To create that kind of record, Phair knew that she was going to have to come up with the kind of creative team that could deliver the goods. The musician called on singer/producer Michael Penn, plus studio wizard R. Walt Vincent, and the trio formed The Matrix. The mission of the trio was to give Phair’s music an infectious pop sound that could encompass lush ballads as well as power-chord rockers.

“I always hate to play by the rules; I don’t like being told how to dress, what to say, or what to play. But I think that sometimes people take my songs too seriously, I just like to play with the words to loosen people up and get them to laugh and look at themselves. So, on this record I wanted to have songs that would make people think and feel,” said Phair.

The singer admits that a bad break-up inspired her to write the new tunes, but added that The Matrix production team really translated those feelings to the record. Penn, Vincent, and Phair all picked different songs to produce, and the individualized touch gives “Liz Phair” a rich musical texture.

“It was a complicated project,” admitted Phair. “I always fight against being boxed into one category, so this record shows all sides of my music. There were a lot of songs that didn’t make the record, but I wanted to put the songs on that I could live with four years from now.”

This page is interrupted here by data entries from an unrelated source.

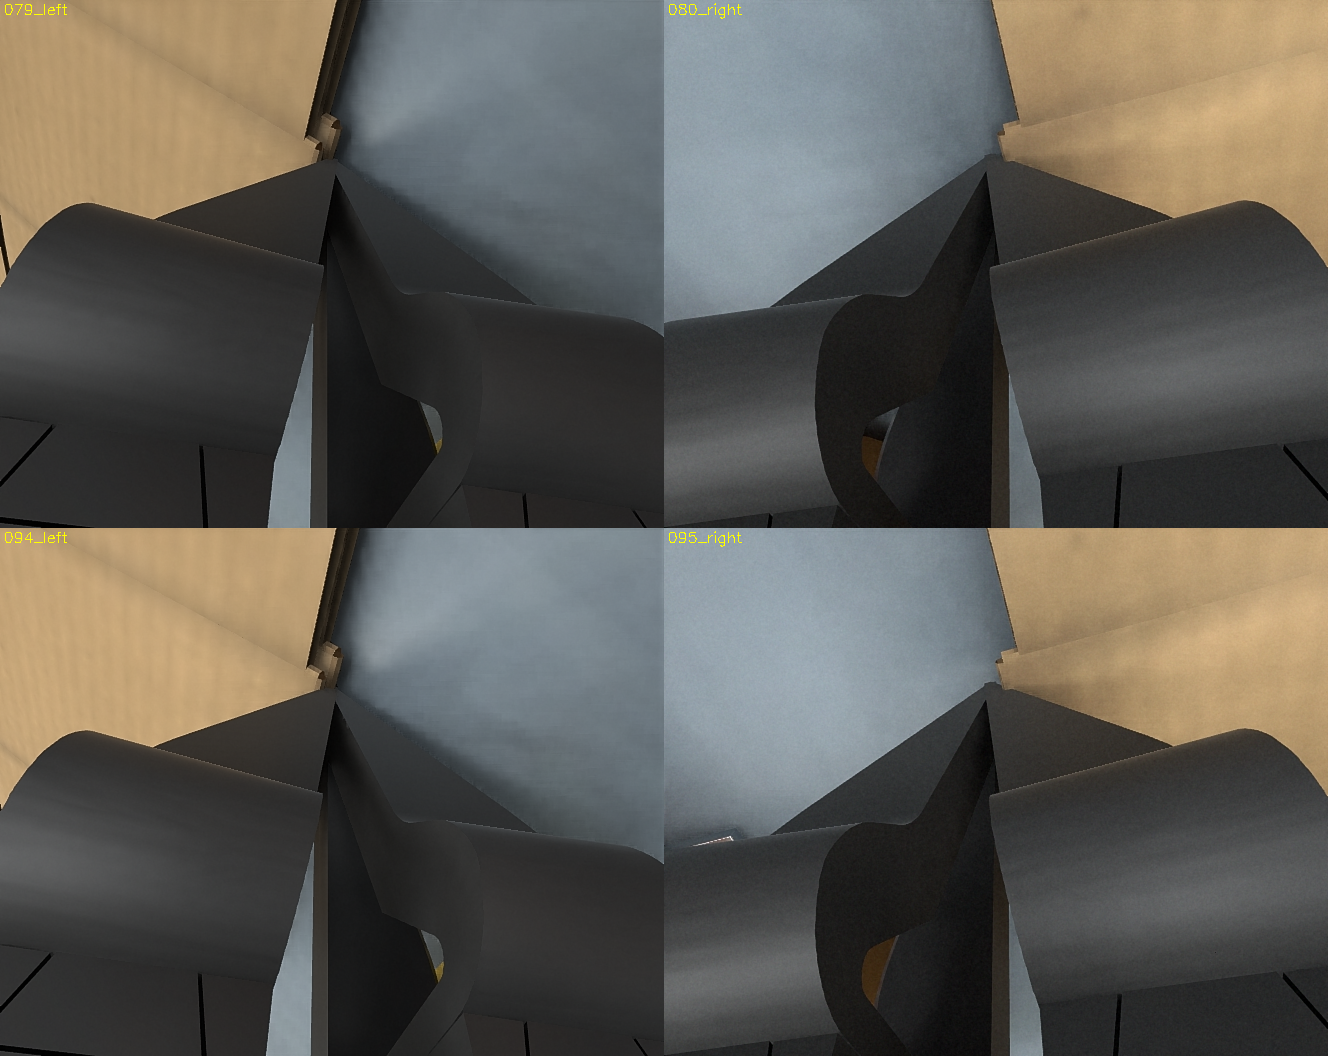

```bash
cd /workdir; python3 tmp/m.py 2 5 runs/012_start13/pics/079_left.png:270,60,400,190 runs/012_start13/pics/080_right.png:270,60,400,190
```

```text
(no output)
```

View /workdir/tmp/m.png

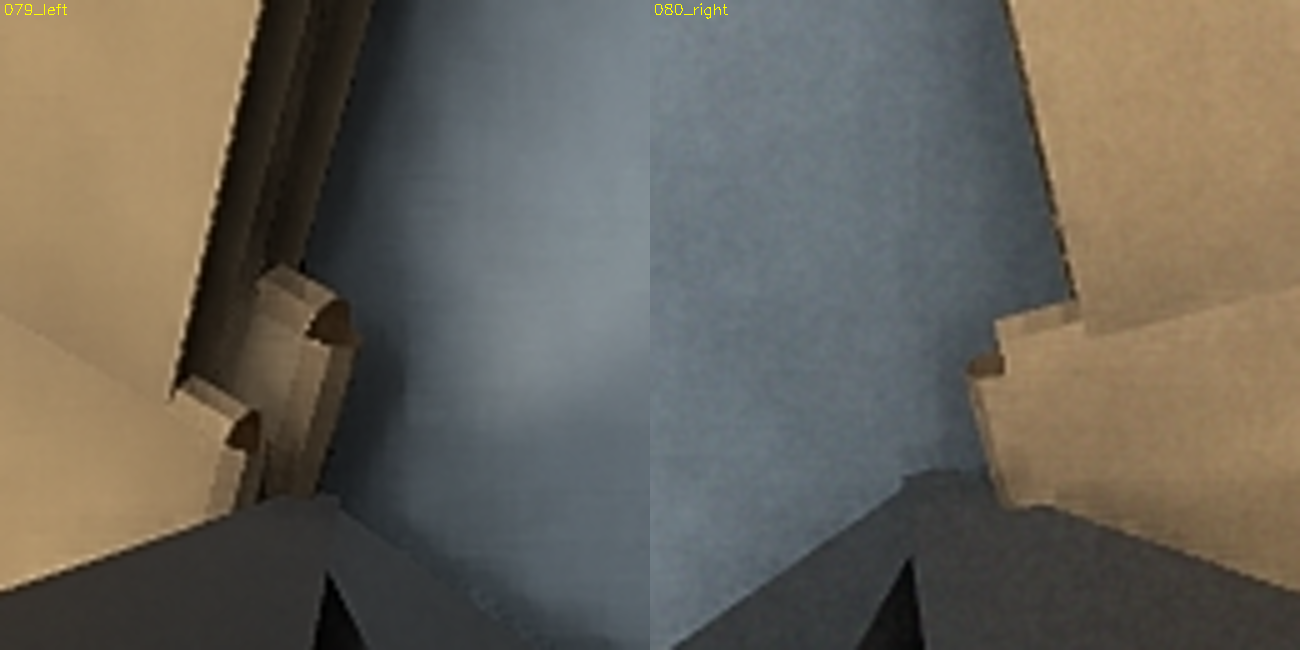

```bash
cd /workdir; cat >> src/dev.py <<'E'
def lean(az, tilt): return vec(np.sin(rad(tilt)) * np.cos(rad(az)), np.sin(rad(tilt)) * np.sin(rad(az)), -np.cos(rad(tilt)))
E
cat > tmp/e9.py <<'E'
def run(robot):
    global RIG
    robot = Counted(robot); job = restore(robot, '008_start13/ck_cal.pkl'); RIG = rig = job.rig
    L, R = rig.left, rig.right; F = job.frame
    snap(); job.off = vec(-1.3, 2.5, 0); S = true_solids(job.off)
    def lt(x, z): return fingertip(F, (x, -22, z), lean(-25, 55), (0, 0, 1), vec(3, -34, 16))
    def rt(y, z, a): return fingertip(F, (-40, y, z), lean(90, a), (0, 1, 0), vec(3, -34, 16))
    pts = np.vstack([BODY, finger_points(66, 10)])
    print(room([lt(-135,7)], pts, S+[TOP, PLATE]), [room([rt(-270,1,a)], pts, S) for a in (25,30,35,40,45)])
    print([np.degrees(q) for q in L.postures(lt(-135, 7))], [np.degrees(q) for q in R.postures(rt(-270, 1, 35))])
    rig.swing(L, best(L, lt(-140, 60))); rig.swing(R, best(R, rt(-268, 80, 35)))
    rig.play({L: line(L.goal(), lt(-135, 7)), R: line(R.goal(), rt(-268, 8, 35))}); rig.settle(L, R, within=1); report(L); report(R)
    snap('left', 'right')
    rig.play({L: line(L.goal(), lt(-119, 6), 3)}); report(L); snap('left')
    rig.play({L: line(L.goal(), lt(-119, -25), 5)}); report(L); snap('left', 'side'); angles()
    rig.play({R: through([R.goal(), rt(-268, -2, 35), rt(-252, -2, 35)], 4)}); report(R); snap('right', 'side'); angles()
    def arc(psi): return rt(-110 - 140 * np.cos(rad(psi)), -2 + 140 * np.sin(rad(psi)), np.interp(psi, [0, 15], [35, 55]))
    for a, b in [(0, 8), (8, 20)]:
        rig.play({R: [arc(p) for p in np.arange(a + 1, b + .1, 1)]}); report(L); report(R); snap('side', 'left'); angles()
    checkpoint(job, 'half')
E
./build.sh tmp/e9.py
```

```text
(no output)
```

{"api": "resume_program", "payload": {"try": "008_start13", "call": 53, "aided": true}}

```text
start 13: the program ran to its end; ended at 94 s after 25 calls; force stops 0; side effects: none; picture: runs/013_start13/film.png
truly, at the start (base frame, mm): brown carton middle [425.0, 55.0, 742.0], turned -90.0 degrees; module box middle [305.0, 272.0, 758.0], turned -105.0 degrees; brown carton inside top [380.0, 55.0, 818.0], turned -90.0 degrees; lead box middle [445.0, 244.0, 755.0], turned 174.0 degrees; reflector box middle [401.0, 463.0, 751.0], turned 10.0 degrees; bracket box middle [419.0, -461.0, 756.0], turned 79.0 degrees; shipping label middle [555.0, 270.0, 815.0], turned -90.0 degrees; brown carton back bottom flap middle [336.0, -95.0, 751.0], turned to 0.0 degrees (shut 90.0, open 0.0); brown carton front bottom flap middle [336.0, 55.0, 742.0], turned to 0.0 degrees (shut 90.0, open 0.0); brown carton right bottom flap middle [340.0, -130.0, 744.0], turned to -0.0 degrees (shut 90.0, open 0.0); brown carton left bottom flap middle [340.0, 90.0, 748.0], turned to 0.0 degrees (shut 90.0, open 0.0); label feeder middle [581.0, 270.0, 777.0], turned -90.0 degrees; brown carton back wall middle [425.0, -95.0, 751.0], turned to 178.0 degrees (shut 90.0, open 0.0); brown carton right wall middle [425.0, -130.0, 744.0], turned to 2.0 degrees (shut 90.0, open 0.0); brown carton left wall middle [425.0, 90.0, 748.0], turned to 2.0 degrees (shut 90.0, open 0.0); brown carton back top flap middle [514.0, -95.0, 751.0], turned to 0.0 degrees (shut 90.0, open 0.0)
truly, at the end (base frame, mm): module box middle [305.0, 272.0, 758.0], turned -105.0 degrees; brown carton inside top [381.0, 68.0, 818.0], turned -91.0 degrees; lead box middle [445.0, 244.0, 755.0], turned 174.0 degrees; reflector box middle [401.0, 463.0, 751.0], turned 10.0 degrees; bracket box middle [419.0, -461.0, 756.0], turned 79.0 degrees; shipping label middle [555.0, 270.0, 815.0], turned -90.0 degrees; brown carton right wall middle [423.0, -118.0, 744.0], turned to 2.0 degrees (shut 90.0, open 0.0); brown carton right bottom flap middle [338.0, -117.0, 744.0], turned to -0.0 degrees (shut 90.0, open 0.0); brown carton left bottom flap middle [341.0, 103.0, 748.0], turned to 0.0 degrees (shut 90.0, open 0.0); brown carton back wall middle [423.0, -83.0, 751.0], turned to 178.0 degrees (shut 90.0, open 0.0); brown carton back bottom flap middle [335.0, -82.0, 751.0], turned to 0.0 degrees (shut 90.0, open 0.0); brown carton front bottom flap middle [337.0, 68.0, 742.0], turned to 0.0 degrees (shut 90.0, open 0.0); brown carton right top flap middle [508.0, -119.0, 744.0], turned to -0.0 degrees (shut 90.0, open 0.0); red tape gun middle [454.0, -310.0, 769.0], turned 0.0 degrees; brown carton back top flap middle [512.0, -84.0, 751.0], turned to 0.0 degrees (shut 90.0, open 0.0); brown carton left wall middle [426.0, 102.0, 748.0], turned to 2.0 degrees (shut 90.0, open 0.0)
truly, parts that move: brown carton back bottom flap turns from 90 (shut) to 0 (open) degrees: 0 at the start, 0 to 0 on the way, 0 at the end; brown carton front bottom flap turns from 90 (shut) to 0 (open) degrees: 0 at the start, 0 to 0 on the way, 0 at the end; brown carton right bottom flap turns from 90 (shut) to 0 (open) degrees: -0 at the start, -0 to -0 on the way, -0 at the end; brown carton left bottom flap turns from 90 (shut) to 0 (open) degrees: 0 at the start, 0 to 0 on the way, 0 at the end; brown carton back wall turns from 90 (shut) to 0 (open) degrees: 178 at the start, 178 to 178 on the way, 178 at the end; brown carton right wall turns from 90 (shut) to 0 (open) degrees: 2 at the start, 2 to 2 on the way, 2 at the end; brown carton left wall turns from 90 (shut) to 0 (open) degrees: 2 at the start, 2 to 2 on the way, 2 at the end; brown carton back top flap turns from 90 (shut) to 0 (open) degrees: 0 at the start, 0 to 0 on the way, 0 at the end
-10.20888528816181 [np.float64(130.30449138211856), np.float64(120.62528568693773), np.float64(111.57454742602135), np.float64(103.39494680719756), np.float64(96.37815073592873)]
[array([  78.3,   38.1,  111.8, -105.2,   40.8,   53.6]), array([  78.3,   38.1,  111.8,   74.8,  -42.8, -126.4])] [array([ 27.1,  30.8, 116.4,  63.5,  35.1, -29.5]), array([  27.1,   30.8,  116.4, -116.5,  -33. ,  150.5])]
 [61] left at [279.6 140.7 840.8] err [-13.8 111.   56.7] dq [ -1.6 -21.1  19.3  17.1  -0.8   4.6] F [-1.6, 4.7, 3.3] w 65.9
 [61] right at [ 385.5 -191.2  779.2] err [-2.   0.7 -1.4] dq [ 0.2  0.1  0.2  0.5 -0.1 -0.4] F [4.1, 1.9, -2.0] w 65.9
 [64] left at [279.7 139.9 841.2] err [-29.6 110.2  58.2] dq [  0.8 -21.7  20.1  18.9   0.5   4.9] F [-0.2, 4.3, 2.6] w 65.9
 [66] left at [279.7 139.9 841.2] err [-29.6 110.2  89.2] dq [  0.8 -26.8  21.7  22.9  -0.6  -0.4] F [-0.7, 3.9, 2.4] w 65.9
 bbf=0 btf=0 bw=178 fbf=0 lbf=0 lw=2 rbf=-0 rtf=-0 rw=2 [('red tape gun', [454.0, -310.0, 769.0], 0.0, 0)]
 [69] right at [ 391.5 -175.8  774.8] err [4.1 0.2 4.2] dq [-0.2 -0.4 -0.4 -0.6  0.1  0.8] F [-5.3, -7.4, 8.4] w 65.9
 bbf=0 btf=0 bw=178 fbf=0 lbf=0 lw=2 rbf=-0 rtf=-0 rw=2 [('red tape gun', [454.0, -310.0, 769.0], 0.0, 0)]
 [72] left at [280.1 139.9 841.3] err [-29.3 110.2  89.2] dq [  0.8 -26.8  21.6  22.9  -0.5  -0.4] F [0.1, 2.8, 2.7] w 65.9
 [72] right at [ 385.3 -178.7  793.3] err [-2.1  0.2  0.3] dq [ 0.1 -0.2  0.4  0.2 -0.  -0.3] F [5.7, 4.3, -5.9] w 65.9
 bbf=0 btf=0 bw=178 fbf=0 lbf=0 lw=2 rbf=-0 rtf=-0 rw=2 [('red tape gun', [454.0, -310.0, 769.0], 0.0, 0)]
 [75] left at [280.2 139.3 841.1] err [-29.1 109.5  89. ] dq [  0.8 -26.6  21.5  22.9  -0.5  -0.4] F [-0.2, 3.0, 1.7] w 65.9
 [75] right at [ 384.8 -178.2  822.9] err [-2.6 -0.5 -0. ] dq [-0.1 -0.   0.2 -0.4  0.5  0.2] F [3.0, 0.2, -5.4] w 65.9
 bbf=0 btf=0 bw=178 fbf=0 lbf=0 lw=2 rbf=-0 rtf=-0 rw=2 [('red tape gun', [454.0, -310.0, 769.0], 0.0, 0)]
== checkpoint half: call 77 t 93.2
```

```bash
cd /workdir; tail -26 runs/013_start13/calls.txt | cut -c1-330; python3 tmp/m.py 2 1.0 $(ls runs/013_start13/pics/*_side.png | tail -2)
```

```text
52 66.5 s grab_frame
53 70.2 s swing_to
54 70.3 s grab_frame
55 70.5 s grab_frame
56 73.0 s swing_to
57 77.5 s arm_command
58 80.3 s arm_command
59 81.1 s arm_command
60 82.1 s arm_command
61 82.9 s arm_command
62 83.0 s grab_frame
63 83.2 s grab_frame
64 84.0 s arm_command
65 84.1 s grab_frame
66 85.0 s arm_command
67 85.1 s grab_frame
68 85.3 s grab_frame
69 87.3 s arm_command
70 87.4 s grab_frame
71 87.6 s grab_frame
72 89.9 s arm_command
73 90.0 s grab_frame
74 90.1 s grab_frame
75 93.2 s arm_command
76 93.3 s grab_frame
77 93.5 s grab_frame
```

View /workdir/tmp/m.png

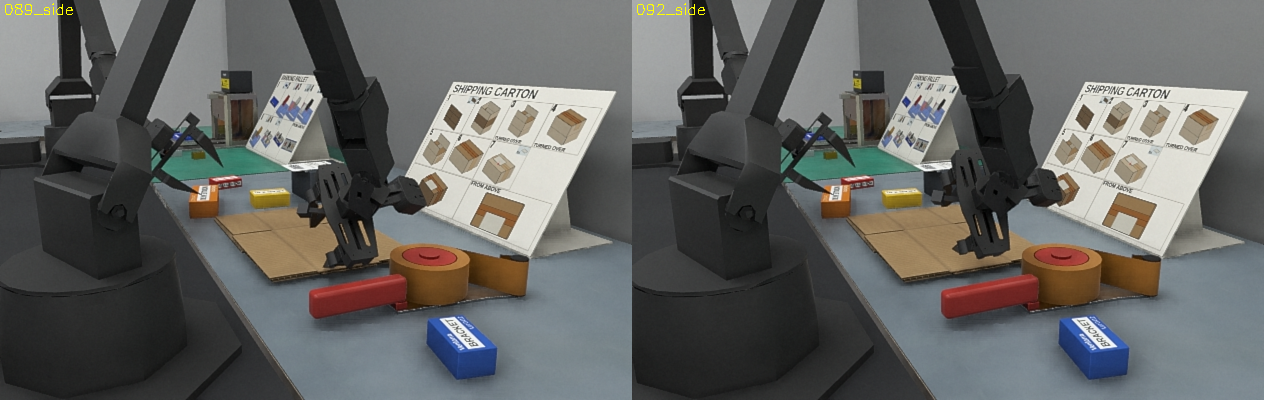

Phair is selling some of the extra tunes as an EP on her Web site. The singer says she wasn’t expecting to have her career revived by this record and she’s interested in exploring new ways to get the music out and interact with her fans.

Phair plays the Paramount Wednesday with singer/songwriter Jason Mraz. For those uninitiated, Mraz is one of the fastest-rising singer/songwriters to come out of the coffeehouse scene. The musician has a cool take on music, as he fuses folk roots with poppier world beat grooves. It works, and his tunes are rising up the charts.